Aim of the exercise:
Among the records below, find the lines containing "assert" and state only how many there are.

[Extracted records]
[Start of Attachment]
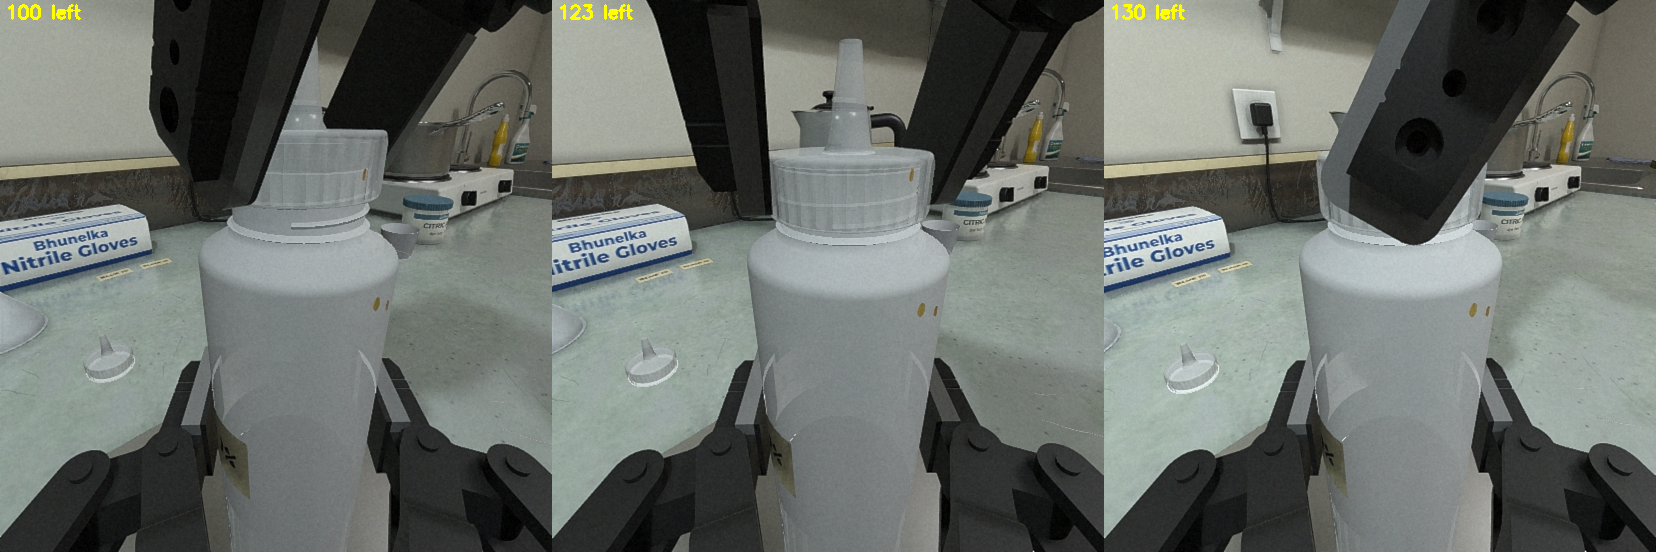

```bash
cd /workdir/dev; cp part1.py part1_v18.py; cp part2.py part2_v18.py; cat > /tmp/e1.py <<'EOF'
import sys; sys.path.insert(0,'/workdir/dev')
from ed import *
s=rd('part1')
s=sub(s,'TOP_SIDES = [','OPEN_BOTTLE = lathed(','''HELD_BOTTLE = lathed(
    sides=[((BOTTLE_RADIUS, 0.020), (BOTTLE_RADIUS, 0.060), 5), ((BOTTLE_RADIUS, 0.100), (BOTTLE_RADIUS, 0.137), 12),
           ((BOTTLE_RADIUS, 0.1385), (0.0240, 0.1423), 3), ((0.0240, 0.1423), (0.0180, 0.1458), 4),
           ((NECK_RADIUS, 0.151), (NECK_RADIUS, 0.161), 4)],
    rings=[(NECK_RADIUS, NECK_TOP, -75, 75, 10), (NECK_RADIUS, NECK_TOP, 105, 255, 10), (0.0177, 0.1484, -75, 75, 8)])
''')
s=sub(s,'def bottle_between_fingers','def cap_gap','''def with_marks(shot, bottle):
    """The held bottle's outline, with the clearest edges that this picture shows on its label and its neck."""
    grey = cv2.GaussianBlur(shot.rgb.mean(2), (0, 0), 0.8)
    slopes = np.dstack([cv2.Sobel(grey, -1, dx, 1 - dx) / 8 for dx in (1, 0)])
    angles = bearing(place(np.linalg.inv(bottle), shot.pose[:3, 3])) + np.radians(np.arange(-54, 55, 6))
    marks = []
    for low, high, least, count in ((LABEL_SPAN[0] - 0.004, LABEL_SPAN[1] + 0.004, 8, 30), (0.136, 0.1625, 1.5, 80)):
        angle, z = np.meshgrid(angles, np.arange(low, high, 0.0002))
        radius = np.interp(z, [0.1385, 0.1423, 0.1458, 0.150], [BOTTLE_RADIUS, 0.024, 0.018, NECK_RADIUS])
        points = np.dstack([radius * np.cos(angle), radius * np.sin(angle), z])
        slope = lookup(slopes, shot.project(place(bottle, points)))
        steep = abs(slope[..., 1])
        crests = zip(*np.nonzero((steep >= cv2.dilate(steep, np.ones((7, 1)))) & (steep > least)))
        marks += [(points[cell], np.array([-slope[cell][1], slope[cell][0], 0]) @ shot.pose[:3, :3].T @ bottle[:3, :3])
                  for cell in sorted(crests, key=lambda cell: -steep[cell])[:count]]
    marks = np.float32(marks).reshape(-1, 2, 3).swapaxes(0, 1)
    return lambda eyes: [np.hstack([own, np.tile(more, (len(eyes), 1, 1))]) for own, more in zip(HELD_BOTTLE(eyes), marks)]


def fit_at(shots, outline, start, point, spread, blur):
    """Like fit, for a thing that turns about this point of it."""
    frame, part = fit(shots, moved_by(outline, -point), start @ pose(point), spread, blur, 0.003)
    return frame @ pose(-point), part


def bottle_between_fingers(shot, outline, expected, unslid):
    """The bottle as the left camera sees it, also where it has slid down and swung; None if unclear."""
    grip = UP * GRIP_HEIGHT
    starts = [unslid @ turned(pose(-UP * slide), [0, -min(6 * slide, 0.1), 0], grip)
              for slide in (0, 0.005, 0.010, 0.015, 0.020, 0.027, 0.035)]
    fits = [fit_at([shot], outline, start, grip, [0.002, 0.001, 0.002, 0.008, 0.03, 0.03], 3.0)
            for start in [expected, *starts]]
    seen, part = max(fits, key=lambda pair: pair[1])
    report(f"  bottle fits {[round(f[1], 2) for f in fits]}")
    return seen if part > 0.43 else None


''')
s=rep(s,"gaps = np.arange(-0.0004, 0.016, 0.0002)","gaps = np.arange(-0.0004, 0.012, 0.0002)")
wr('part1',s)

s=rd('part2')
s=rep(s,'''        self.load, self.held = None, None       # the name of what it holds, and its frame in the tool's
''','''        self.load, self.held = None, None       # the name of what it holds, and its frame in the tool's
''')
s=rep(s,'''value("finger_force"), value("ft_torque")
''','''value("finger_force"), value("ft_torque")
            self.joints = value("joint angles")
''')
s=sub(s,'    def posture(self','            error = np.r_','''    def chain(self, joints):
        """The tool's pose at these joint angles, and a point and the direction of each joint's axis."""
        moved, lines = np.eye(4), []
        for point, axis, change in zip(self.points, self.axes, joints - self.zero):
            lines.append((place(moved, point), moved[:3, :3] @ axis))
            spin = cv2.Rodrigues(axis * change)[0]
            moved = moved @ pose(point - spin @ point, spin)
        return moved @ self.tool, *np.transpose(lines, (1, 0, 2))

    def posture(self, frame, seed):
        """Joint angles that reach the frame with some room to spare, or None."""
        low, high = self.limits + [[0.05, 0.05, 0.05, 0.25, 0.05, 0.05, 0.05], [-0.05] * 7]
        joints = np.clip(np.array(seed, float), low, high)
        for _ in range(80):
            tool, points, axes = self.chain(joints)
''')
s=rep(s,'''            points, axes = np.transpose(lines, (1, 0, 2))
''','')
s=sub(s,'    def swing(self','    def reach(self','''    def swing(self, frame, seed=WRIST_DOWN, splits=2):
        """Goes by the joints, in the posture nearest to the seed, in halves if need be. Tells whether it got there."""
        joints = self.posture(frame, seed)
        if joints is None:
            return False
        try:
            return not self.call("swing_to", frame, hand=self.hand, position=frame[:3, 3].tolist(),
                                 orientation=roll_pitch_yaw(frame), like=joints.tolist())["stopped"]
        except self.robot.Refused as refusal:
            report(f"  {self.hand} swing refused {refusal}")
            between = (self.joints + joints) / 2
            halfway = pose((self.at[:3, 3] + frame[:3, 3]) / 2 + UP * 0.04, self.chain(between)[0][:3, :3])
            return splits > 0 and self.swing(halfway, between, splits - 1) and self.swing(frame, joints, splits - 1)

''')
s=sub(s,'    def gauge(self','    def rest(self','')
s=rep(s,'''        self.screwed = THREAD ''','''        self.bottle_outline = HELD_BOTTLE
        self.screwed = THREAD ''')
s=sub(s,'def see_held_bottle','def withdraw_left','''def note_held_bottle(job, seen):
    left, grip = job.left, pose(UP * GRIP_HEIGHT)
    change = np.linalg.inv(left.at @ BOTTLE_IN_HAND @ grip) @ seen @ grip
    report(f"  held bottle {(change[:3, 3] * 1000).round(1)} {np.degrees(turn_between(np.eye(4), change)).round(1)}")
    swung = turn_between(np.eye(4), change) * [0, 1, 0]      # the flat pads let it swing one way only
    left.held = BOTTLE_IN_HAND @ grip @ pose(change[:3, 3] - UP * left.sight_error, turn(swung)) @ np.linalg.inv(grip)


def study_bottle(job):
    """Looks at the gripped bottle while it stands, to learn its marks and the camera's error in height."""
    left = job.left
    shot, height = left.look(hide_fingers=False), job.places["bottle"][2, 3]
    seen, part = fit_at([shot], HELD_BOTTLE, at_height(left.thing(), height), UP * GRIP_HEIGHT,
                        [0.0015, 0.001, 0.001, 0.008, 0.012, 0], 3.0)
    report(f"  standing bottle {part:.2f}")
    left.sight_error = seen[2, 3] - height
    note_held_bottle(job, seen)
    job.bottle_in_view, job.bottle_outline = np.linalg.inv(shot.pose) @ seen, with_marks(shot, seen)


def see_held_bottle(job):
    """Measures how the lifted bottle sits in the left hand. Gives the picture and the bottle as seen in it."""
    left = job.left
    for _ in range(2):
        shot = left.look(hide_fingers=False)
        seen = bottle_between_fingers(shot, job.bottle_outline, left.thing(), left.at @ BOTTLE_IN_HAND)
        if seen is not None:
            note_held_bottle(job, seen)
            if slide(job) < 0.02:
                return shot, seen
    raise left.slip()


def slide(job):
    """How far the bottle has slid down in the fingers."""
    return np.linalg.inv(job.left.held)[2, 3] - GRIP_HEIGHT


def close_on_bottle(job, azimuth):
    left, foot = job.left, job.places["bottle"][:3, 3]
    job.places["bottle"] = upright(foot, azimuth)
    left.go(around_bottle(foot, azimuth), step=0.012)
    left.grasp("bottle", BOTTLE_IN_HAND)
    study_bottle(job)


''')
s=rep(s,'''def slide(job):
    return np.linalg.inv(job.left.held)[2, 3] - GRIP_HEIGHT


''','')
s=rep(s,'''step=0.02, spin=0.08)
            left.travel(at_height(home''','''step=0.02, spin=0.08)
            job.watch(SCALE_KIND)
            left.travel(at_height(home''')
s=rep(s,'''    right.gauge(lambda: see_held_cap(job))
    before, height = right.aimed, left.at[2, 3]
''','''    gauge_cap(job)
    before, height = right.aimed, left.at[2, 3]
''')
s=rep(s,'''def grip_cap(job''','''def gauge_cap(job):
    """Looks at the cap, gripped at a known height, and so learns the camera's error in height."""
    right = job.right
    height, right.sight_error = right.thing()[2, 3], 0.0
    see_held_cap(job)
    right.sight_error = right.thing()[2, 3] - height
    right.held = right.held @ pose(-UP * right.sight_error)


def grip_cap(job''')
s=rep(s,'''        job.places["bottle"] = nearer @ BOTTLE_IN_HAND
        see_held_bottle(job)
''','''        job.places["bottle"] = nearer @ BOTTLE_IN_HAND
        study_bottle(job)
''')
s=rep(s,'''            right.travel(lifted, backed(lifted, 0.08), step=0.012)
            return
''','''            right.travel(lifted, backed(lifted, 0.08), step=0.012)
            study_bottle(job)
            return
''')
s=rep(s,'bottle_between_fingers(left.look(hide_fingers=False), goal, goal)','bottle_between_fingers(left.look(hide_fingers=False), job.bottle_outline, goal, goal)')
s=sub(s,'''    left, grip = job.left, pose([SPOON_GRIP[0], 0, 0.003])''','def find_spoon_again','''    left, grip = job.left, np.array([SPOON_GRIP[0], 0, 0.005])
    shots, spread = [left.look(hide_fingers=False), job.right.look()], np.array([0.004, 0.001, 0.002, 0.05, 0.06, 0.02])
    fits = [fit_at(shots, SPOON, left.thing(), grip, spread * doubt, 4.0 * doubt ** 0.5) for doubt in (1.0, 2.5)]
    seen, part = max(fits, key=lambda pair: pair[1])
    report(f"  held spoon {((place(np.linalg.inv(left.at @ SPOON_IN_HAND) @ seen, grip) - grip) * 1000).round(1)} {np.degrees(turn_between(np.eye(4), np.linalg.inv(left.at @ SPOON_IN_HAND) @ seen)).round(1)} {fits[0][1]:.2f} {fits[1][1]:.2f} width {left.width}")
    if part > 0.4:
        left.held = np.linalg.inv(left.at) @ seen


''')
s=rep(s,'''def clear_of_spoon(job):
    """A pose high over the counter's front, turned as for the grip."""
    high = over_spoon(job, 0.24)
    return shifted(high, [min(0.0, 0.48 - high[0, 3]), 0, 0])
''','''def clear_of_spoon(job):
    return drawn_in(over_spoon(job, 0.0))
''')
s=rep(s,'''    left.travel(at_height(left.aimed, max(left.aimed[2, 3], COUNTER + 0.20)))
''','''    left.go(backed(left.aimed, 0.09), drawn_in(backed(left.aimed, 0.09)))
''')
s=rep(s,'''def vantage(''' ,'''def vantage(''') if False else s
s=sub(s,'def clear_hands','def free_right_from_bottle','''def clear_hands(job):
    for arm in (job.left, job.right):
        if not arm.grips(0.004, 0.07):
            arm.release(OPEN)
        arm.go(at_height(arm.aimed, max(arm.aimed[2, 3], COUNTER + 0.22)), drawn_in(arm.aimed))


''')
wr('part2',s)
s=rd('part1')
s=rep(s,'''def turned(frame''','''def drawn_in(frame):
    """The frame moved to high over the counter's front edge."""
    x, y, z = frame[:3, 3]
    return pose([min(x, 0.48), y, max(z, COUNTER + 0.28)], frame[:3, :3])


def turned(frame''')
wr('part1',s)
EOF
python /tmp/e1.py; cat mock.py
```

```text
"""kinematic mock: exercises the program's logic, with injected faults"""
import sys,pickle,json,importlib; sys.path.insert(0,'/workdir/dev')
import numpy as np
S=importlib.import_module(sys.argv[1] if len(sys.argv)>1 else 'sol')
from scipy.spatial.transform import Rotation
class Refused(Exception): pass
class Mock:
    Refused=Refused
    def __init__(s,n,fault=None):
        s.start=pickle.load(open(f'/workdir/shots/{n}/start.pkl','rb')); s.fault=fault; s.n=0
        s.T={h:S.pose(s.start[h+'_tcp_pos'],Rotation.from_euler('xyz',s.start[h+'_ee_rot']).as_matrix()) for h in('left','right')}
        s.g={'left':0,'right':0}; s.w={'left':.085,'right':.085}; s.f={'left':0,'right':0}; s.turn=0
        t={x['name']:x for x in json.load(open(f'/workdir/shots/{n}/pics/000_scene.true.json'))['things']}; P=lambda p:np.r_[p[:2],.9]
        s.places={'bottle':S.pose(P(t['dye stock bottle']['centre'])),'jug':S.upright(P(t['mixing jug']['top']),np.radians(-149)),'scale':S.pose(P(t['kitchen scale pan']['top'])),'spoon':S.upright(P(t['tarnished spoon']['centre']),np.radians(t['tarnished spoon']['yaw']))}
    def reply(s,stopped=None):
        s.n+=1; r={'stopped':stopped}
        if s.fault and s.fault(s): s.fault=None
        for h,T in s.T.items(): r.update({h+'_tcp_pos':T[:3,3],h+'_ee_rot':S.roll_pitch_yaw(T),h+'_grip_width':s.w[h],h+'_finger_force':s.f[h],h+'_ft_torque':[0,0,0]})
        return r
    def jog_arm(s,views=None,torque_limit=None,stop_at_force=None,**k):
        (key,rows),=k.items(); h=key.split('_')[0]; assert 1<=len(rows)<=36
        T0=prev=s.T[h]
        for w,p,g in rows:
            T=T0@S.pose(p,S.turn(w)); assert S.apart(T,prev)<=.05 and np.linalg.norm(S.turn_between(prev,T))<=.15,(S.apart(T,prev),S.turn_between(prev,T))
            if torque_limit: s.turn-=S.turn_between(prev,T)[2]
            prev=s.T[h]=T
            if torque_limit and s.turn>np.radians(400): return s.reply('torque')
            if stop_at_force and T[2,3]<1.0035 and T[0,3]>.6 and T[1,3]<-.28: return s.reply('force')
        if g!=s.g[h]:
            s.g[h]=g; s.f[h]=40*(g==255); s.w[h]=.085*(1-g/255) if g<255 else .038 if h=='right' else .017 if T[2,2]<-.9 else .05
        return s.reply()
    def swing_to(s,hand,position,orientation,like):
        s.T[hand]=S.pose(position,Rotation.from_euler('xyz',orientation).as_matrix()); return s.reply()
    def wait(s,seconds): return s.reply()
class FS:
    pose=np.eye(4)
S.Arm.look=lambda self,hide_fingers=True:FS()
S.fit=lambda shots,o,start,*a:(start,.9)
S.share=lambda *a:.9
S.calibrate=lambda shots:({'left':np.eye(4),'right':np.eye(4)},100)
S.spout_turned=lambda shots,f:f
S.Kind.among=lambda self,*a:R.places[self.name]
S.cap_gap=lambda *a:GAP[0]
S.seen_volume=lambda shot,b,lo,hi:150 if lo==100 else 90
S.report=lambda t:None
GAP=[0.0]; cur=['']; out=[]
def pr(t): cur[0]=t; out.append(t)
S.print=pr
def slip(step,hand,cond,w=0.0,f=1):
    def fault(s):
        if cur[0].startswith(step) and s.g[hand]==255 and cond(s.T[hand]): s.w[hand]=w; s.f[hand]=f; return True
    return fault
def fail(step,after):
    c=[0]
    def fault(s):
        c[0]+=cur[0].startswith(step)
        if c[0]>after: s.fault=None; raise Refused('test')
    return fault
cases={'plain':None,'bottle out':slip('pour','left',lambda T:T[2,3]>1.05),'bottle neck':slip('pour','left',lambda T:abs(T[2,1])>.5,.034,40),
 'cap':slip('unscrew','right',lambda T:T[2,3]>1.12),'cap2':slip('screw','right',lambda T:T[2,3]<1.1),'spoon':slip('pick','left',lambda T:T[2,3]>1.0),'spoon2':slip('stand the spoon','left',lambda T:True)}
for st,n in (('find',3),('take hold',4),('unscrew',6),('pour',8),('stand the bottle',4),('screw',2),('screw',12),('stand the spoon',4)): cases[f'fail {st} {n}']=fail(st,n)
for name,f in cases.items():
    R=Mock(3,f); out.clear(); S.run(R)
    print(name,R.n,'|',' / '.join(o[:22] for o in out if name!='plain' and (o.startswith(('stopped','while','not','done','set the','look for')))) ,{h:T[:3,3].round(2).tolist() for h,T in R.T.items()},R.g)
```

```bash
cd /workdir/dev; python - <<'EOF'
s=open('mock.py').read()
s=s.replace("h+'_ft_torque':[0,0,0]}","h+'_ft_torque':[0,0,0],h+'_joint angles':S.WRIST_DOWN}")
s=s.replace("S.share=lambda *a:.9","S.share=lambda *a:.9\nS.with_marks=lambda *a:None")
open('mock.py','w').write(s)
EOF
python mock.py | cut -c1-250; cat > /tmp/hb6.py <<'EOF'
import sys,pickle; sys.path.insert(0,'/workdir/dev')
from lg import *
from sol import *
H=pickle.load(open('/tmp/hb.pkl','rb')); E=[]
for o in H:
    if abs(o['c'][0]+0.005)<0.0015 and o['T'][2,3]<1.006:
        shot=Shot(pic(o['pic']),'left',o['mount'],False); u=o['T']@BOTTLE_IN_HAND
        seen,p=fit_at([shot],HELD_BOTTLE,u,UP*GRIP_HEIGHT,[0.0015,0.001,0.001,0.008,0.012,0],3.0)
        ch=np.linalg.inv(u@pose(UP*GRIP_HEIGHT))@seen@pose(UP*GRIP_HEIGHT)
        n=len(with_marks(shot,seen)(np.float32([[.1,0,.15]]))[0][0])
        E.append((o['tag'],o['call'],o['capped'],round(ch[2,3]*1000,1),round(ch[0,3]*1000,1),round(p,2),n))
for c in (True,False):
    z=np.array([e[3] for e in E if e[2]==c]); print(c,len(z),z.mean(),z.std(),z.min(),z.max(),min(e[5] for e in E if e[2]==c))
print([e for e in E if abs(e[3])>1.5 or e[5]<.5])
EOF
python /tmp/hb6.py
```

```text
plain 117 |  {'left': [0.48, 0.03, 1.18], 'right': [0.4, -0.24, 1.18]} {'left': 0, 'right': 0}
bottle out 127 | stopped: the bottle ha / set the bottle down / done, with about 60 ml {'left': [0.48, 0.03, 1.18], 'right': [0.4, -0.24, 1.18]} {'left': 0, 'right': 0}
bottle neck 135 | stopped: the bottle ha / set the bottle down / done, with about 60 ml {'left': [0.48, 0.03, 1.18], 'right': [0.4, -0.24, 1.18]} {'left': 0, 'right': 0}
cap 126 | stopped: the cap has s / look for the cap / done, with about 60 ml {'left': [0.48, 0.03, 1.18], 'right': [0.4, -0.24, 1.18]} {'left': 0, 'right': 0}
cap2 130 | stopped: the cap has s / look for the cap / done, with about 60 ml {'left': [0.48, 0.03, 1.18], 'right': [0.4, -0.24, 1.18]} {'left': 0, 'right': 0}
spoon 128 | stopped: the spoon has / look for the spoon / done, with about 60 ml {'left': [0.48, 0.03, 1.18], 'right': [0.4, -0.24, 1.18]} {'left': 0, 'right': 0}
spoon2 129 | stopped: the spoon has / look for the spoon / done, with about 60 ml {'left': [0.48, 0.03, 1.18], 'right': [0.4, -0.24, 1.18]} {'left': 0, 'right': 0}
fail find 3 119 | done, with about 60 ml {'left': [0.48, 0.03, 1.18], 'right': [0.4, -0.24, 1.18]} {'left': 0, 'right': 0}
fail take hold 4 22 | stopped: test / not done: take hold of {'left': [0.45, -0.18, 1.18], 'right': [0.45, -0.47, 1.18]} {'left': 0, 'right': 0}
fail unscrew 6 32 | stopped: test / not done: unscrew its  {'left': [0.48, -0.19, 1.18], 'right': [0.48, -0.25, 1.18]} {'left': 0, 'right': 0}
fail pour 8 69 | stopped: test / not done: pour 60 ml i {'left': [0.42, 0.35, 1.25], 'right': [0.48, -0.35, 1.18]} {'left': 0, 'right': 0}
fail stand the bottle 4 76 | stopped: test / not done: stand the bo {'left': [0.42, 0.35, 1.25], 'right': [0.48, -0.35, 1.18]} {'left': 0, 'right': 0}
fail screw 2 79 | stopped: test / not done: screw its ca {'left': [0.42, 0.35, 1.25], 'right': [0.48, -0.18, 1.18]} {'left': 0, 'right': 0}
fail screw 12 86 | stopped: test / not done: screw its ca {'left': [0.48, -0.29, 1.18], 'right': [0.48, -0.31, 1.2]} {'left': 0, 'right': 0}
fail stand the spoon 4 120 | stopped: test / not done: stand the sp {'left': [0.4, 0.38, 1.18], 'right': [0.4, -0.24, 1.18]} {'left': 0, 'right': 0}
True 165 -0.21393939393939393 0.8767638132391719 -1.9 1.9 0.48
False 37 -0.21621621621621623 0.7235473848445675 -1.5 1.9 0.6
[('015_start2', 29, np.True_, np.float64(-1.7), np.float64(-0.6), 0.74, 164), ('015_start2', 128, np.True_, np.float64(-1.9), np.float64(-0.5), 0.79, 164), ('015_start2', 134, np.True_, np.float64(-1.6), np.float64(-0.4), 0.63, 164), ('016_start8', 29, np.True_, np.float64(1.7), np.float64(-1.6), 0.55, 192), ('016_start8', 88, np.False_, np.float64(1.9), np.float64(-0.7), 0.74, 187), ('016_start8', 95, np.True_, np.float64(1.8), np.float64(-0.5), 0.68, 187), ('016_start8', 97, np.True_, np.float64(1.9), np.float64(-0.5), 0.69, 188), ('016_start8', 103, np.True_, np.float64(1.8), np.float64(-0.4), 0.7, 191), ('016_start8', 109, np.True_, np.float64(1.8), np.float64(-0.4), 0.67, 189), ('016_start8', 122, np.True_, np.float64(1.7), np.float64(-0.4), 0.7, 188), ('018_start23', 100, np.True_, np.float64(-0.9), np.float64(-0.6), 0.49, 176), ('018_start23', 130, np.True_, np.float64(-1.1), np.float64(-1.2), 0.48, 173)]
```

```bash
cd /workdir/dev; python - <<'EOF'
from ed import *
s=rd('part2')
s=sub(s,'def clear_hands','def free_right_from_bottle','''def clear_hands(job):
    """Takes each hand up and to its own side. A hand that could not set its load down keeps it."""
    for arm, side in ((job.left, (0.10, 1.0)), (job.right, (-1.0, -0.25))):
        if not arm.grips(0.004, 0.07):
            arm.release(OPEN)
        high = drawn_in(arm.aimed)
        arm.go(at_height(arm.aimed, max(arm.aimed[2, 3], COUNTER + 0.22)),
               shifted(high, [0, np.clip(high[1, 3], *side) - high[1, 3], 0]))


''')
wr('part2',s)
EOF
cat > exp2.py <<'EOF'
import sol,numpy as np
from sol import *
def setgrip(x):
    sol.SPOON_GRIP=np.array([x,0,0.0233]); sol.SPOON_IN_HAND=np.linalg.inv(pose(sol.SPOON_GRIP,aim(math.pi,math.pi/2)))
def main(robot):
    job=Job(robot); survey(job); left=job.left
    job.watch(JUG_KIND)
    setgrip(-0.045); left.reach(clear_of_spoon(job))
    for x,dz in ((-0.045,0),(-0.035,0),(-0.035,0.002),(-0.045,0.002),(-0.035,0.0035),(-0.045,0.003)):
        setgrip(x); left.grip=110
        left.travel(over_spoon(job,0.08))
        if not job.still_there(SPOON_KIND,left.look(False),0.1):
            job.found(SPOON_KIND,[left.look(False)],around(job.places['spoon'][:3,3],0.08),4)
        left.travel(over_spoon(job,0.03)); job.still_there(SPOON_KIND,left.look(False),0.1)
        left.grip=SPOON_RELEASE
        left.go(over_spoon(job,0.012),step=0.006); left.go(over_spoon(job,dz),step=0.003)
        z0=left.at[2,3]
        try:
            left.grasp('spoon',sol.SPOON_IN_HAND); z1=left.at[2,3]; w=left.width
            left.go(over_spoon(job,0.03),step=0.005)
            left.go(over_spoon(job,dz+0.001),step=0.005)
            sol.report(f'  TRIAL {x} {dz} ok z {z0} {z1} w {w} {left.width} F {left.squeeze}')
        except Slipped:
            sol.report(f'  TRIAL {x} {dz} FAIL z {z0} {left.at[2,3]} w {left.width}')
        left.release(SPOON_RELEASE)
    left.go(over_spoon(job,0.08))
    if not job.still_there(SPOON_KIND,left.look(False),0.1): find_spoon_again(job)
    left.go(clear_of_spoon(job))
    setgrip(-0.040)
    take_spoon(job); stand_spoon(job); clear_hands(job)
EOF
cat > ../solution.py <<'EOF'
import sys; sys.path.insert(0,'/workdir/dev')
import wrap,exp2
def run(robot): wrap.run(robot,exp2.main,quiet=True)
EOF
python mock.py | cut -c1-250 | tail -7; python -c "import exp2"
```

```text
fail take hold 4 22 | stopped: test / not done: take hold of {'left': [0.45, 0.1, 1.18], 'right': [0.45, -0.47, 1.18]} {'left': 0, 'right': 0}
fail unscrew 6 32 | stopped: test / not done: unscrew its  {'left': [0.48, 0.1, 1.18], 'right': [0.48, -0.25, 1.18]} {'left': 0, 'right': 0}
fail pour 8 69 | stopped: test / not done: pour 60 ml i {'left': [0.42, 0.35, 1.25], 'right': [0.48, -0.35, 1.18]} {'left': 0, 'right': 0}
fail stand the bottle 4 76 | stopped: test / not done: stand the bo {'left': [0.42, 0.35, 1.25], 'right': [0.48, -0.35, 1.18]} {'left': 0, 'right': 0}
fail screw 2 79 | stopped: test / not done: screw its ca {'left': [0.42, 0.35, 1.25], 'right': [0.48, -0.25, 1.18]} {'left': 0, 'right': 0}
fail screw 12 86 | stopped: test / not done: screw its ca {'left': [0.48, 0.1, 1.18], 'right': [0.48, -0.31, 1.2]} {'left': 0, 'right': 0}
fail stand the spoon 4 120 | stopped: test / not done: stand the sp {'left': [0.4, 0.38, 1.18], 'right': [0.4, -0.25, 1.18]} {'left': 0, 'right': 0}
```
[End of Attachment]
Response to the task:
2